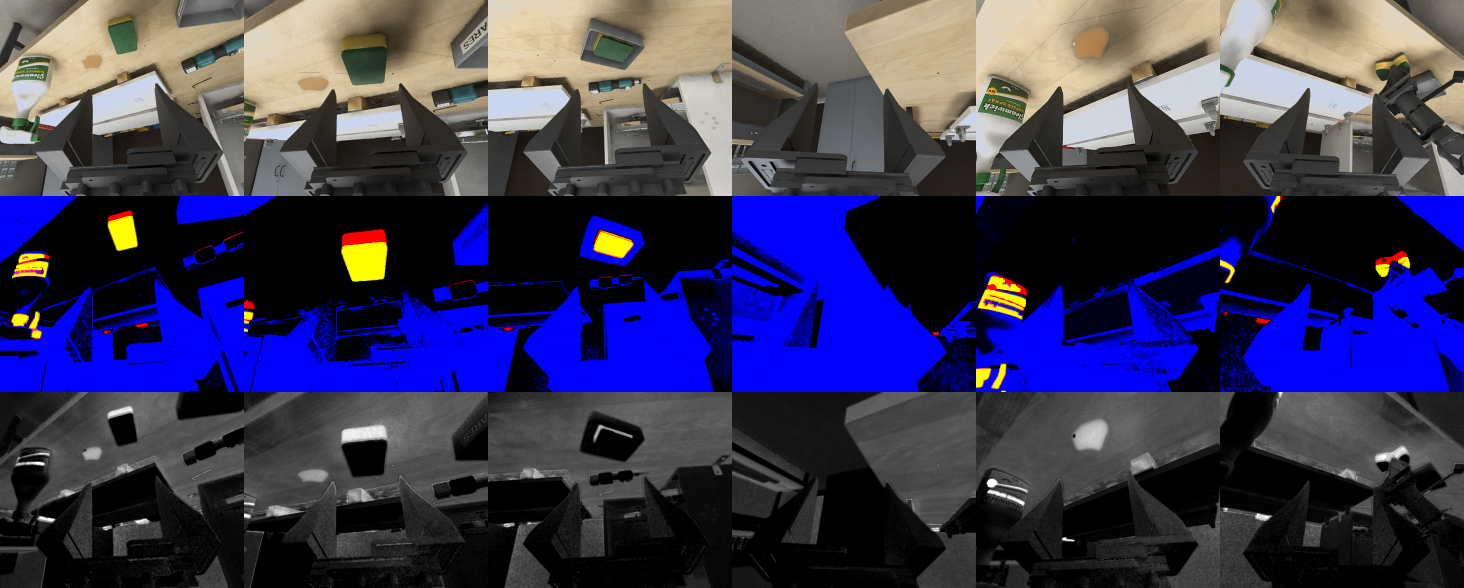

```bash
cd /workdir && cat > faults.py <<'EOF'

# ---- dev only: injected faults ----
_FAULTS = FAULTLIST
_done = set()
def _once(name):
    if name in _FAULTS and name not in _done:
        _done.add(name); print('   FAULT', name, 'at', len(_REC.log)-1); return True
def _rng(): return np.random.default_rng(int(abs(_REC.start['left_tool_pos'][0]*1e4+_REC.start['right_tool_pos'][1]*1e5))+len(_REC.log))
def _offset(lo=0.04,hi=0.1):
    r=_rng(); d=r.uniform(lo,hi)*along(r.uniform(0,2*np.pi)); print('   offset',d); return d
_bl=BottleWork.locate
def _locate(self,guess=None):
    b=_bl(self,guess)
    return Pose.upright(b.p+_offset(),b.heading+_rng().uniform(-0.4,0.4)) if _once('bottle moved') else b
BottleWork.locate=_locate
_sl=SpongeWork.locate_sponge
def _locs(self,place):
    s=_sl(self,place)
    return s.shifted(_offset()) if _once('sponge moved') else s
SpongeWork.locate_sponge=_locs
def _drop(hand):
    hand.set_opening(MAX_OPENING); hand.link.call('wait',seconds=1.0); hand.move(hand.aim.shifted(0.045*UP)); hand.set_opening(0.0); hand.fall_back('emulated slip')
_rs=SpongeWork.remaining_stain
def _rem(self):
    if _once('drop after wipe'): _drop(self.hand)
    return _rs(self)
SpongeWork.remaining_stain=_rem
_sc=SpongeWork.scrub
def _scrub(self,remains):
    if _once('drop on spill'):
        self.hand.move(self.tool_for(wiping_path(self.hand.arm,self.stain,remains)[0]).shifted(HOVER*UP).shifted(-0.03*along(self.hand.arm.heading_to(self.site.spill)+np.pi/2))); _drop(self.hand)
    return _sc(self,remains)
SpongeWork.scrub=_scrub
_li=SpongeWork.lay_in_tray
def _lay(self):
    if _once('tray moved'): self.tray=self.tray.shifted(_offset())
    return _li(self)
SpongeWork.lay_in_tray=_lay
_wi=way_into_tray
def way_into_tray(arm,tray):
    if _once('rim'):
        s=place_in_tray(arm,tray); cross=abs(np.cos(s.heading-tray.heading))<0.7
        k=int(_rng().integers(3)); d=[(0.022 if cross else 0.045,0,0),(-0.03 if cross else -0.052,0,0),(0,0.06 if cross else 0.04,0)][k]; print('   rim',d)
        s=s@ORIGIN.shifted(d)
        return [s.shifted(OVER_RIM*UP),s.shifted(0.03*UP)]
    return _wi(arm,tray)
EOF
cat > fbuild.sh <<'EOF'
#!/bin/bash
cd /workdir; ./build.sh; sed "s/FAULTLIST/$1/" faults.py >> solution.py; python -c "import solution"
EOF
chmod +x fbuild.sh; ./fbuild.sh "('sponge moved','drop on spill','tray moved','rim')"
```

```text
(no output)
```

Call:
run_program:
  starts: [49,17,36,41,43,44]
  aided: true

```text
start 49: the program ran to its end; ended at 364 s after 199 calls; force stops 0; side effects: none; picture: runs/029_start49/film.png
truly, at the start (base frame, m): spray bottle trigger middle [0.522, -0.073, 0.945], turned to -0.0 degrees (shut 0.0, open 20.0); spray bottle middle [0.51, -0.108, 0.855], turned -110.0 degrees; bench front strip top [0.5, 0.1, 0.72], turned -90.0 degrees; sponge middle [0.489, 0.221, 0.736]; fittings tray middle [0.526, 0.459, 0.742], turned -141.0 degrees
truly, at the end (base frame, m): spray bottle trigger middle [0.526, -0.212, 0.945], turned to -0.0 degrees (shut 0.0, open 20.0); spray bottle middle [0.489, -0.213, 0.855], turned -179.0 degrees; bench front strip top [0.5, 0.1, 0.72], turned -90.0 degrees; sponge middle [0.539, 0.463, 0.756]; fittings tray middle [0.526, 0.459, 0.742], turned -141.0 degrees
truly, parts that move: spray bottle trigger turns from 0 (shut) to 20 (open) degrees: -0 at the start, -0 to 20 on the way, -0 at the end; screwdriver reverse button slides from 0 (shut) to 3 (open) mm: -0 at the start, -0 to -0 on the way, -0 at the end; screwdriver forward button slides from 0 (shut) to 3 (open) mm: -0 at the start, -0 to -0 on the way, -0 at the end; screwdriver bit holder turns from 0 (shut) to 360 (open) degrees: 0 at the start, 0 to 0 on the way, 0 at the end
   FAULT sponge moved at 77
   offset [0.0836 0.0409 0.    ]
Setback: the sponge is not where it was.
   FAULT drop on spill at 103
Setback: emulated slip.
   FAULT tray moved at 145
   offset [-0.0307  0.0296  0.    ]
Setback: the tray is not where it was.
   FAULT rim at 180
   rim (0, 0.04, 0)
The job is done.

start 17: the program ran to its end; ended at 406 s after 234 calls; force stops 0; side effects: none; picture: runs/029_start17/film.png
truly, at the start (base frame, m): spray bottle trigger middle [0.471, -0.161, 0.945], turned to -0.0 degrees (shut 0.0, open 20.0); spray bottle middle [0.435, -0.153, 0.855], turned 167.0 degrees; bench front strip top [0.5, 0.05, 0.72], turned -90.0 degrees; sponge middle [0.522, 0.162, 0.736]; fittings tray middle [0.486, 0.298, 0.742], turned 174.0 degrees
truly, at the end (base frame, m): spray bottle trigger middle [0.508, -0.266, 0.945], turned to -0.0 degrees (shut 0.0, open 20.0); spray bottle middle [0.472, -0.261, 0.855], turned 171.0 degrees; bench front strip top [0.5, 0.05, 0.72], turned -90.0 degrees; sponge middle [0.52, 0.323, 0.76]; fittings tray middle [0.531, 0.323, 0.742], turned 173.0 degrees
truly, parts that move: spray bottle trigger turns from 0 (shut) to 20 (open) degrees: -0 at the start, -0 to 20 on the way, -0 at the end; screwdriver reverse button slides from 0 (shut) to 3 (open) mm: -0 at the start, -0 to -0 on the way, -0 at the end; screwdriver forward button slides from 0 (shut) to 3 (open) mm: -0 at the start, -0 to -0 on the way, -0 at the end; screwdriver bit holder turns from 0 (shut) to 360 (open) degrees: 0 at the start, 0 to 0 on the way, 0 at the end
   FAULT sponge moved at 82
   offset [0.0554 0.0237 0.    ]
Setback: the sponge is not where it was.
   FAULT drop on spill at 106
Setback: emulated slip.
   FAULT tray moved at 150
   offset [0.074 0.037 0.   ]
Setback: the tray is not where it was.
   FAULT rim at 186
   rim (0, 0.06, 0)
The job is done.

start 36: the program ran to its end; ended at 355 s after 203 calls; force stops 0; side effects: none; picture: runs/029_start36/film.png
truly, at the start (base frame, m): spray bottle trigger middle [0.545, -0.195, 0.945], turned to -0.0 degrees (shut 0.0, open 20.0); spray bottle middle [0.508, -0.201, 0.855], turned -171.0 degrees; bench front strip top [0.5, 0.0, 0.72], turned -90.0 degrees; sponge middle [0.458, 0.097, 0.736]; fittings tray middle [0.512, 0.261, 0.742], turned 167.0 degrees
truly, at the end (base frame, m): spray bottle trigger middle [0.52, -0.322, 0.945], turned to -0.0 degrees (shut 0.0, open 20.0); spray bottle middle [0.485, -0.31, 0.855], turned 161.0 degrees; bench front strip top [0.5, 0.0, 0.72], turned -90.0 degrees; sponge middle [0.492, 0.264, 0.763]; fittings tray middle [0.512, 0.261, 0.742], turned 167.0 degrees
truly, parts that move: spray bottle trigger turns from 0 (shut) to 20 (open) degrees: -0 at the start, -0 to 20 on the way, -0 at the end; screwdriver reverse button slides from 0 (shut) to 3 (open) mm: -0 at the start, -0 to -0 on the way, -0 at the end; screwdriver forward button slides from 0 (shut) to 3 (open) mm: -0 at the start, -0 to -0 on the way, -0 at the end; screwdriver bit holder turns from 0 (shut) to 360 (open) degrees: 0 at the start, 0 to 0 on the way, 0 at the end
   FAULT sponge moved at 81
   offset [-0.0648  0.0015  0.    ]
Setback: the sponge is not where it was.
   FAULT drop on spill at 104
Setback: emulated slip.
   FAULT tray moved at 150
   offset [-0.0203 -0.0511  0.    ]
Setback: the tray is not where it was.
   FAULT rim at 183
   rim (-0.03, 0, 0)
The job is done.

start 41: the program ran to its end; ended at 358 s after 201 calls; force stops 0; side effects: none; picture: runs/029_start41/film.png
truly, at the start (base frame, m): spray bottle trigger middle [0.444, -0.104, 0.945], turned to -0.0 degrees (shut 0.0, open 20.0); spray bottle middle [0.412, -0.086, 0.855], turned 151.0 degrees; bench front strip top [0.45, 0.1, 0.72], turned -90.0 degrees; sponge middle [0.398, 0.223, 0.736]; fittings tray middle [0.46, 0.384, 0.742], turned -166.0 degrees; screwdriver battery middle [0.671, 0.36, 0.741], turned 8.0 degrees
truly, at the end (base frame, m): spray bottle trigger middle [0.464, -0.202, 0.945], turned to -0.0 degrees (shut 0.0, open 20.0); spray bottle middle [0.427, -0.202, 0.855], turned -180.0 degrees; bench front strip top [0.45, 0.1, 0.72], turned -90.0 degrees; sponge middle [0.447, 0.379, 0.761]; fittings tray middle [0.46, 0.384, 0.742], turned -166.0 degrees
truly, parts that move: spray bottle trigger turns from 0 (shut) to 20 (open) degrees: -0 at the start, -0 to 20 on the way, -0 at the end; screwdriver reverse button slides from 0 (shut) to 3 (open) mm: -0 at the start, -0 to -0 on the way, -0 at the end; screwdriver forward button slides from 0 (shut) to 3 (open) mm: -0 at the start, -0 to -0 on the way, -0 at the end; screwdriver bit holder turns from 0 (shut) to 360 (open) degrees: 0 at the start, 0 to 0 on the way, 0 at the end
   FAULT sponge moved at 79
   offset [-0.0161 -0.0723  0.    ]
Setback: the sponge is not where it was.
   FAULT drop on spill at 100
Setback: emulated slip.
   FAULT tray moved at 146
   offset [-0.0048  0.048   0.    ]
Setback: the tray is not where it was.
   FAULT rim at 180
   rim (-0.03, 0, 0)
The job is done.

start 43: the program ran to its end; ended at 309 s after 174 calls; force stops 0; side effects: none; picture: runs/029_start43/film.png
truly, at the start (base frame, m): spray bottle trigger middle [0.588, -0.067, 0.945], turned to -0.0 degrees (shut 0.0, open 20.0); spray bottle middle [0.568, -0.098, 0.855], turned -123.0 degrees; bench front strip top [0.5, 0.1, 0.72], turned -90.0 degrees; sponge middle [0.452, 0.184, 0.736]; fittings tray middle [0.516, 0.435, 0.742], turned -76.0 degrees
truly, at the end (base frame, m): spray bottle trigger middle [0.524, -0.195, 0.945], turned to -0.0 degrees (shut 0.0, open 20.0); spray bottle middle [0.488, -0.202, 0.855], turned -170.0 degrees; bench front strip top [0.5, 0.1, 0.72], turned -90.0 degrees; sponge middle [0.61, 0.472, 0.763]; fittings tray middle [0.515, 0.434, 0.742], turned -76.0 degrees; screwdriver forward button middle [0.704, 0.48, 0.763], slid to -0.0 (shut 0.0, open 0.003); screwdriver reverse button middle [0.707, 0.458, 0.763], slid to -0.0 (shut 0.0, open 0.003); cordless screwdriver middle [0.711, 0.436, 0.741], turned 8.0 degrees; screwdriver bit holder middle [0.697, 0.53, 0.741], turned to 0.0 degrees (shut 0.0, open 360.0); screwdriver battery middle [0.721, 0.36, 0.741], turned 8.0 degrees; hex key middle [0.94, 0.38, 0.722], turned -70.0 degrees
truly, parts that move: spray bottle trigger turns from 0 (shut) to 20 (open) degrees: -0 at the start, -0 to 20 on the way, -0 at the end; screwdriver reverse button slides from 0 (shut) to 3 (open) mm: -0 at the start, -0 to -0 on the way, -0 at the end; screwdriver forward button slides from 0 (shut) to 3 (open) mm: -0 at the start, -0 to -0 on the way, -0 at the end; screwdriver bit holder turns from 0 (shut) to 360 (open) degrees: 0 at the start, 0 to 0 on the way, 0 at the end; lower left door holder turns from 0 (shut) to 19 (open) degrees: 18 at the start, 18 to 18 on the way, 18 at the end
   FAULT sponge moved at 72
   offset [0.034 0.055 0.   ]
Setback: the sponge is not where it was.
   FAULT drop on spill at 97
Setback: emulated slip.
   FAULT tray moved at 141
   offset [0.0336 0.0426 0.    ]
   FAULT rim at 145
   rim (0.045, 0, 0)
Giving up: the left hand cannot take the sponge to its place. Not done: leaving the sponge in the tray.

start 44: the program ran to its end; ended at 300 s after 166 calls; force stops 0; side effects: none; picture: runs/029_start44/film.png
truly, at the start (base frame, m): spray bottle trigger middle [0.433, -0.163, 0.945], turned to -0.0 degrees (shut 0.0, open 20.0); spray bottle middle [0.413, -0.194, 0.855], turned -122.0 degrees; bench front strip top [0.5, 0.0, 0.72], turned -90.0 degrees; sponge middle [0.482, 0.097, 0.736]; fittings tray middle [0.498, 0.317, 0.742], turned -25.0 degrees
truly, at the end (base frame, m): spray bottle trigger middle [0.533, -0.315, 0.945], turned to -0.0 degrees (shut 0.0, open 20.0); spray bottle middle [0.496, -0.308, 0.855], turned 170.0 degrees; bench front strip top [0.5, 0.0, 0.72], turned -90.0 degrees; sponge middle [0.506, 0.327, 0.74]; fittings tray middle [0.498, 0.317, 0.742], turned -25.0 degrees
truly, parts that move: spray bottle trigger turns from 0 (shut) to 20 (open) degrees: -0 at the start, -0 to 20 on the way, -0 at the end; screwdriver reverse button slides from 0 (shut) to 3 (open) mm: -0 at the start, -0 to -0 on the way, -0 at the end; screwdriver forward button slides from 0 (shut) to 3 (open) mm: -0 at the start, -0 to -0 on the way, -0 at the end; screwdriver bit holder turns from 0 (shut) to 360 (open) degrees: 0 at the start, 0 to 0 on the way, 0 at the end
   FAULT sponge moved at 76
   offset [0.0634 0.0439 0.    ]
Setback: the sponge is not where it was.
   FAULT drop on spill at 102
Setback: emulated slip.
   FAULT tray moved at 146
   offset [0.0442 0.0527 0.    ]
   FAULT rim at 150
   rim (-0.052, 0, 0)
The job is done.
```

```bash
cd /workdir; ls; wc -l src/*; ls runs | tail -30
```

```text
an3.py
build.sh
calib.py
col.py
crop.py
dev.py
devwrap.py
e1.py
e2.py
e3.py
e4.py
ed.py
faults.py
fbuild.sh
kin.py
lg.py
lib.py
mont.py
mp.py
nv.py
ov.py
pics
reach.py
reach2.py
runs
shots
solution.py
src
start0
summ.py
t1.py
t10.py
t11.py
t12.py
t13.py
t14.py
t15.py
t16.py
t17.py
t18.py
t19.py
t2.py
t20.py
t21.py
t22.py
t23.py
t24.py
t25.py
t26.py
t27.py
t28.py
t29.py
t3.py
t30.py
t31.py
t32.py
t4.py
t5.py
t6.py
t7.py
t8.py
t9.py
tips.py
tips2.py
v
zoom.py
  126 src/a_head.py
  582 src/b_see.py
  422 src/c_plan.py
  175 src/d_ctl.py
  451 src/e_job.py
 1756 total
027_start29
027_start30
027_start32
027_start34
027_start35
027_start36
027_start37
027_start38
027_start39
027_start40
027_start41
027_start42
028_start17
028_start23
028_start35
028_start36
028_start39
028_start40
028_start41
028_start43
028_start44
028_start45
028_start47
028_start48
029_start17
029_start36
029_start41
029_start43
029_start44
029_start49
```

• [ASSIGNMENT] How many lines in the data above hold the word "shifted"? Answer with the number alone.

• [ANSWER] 6